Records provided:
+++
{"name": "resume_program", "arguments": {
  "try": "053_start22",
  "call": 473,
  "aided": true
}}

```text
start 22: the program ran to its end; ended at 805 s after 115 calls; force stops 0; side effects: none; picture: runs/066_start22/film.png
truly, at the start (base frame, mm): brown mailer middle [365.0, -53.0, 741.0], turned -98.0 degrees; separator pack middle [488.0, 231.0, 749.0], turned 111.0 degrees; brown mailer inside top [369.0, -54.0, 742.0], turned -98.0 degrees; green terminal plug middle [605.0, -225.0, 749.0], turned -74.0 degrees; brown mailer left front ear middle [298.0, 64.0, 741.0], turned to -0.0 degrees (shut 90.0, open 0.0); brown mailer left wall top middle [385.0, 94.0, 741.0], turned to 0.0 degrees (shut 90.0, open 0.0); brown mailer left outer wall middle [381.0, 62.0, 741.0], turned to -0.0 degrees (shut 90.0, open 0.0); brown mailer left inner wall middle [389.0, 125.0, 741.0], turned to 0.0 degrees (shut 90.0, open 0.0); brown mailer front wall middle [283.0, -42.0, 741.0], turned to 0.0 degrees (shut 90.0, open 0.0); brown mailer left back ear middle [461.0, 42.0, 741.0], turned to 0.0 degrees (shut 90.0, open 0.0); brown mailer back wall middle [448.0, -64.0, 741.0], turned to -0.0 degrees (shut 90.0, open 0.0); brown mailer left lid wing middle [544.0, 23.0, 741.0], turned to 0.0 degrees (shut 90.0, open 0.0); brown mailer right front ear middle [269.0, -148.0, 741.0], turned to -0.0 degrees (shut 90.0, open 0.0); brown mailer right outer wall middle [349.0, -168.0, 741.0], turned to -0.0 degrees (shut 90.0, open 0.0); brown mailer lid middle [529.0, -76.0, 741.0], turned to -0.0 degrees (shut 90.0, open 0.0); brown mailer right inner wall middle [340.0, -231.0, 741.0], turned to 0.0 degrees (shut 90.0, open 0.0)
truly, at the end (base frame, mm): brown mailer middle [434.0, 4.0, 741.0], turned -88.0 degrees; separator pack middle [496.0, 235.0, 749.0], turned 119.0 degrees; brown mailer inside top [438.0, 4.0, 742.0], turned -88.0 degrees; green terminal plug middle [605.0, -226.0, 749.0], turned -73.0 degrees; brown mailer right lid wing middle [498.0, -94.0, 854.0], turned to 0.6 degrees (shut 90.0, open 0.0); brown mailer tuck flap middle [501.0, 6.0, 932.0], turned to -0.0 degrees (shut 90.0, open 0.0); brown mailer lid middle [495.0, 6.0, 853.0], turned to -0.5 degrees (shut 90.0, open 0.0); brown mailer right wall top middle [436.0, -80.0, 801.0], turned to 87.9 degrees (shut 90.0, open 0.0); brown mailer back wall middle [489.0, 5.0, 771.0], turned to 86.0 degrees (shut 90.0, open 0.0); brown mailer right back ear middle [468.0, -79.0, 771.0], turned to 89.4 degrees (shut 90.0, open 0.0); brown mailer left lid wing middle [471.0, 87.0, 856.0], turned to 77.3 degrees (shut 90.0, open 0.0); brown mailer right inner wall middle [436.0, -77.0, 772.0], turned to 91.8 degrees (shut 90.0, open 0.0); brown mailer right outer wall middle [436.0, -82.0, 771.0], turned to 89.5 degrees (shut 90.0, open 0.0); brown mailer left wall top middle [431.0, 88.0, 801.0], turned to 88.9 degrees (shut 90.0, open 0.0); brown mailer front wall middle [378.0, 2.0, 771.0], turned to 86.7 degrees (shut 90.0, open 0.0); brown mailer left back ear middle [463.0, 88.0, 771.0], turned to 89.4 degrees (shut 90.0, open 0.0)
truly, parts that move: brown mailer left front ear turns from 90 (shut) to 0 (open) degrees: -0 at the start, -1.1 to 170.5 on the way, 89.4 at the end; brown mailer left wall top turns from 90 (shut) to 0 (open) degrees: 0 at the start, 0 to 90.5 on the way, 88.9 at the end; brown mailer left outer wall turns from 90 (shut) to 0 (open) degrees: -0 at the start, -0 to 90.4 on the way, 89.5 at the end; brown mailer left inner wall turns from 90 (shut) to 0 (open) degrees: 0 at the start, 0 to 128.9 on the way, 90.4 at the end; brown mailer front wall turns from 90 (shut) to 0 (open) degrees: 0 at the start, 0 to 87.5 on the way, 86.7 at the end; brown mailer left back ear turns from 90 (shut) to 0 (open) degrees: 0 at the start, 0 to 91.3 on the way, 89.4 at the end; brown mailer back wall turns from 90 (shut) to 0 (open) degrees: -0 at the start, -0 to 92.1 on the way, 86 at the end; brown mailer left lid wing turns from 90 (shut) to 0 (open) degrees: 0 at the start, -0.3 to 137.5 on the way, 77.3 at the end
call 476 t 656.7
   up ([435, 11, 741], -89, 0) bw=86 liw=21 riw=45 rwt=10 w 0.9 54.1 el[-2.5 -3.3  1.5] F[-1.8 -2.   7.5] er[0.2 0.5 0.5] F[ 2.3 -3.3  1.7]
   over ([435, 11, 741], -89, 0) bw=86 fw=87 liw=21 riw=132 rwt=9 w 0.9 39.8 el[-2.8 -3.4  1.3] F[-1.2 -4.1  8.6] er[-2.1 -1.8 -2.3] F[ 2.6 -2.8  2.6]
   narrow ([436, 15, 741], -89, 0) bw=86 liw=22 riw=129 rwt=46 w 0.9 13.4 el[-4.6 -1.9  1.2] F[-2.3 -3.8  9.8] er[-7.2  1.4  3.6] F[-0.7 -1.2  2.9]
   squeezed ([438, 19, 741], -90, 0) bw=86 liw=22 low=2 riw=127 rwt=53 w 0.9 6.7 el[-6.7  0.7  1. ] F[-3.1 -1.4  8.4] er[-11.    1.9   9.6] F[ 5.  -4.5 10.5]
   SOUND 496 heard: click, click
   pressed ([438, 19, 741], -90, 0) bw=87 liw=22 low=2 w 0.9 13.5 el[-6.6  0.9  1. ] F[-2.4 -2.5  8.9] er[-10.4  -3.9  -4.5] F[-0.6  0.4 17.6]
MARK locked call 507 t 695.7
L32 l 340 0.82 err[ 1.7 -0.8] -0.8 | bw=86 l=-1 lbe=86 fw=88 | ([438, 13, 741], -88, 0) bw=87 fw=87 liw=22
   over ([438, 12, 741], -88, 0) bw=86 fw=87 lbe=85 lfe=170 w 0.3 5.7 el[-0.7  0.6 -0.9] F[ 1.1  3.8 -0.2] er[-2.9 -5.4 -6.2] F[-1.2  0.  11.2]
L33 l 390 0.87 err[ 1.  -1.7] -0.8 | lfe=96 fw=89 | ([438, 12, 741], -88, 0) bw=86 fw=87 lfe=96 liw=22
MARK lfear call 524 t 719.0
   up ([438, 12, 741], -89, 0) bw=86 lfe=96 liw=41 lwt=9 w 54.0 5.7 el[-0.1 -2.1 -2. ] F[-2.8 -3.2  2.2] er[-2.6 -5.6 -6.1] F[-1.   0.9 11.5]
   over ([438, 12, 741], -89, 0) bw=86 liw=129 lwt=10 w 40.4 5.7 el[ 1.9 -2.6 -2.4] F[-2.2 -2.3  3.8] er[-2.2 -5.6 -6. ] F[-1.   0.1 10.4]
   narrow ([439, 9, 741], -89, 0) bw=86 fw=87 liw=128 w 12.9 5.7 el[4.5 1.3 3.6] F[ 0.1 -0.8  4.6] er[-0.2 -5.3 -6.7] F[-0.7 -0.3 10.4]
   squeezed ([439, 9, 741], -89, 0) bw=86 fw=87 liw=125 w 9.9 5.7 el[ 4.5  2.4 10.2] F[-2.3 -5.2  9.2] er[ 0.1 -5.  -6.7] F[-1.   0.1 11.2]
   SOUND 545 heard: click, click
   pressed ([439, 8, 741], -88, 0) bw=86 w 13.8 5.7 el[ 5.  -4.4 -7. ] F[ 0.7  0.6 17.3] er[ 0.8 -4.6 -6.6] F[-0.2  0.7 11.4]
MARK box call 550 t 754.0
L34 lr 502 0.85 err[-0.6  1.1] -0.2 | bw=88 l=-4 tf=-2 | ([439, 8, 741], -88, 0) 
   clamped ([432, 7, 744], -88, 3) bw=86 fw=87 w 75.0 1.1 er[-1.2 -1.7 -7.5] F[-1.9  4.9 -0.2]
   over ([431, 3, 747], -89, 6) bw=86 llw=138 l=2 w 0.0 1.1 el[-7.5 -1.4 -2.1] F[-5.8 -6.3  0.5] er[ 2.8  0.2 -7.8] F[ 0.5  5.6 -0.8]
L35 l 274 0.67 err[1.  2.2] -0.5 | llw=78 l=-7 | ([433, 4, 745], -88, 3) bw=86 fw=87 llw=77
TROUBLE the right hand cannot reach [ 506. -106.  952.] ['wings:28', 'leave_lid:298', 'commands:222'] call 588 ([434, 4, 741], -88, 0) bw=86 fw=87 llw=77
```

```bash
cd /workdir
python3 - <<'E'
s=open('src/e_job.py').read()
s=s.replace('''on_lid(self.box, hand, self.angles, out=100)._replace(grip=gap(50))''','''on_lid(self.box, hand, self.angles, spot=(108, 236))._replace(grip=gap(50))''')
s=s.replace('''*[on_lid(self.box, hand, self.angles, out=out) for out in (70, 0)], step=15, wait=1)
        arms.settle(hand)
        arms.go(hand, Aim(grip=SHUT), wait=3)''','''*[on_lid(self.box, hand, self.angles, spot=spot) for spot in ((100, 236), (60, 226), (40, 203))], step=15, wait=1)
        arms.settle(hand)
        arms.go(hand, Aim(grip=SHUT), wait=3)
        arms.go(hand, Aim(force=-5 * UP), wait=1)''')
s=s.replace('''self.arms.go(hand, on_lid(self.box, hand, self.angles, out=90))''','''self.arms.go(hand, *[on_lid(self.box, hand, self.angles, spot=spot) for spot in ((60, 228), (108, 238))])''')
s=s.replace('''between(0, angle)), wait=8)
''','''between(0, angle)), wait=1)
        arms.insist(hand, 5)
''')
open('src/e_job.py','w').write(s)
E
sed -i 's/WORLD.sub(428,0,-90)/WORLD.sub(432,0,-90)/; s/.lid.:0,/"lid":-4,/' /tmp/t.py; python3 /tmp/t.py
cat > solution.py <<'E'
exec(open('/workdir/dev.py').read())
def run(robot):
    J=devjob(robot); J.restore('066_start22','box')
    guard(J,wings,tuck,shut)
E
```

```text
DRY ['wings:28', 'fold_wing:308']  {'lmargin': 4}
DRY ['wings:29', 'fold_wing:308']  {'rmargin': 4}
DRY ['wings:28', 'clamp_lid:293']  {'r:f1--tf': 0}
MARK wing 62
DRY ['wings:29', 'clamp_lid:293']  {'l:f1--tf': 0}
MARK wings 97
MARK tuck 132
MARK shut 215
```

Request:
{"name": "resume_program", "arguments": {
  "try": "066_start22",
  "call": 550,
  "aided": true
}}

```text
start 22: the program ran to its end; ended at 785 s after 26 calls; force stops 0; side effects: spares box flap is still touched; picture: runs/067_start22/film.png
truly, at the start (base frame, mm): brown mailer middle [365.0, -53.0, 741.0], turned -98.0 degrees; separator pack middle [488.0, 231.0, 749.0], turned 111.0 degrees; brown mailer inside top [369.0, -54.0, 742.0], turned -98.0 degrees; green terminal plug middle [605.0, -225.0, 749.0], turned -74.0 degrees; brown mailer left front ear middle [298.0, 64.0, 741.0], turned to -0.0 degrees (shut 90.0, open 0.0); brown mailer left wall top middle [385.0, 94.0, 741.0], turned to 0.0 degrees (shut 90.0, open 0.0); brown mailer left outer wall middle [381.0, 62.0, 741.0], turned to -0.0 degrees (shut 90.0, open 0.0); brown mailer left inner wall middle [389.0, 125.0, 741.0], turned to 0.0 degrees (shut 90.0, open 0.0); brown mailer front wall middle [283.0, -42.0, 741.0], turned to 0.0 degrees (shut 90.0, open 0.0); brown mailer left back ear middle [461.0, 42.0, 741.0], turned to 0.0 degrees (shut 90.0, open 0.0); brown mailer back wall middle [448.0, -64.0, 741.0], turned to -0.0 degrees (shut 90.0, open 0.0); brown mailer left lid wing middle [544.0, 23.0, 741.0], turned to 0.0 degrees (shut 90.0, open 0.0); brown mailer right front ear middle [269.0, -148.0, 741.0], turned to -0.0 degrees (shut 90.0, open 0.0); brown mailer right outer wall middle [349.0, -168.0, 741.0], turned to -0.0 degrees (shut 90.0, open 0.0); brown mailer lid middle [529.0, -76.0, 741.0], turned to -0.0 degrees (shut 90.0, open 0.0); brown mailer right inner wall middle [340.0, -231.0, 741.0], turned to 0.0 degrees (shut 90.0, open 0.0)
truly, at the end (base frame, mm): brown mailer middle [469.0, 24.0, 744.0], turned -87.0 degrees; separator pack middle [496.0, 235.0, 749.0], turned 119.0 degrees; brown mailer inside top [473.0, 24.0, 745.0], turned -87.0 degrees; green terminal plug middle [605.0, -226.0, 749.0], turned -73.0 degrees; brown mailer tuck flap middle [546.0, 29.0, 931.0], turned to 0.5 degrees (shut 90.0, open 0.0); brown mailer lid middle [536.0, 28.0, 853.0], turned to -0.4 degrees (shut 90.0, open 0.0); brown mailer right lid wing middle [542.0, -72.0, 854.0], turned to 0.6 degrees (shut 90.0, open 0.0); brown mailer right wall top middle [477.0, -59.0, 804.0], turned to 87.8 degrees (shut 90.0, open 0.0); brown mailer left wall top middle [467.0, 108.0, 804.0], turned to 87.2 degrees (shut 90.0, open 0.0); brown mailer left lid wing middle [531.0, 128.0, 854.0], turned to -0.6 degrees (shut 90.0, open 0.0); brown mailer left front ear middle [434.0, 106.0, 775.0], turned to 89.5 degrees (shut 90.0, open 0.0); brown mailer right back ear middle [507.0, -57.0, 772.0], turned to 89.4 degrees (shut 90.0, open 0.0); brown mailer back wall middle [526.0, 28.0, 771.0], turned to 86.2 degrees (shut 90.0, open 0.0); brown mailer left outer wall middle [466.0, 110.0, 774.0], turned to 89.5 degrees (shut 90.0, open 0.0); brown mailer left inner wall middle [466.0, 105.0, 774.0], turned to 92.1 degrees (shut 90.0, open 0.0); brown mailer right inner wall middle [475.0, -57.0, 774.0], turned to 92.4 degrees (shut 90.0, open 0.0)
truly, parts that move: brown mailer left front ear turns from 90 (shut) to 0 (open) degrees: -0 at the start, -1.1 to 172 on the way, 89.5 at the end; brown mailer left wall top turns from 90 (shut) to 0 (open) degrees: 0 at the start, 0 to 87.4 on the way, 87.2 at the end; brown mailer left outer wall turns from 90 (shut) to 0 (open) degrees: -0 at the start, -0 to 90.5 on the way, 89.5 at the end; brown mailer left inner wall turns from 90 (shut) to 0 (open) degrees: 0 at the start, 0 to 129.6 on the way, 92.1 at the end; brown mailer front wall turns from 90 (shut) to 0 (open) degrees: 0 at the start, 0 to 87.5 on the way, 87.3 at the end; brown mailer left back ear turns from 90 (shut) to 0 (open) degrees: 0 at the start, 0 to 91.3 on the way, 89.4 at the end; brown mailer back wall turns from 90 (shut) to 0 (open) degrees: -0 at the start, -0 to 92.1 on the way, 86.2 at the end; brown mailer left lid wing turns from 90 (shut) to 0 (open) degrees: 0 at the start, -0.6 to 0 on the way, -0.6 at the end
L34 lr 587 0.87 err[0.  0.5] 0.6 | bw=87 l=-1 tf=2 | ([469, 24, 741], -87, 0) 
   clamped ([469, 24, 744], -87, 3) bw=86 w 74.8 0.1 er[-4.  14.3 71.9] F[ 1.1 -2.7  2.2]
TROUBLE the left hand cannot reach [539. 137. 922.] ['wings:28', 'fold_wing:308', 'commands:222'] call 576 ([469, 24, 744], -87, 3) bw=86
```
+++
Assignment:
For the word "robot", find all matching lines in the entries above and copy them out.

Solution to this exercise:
def run(robot):
    J=devjob(robot); J.restore('066_start22','box')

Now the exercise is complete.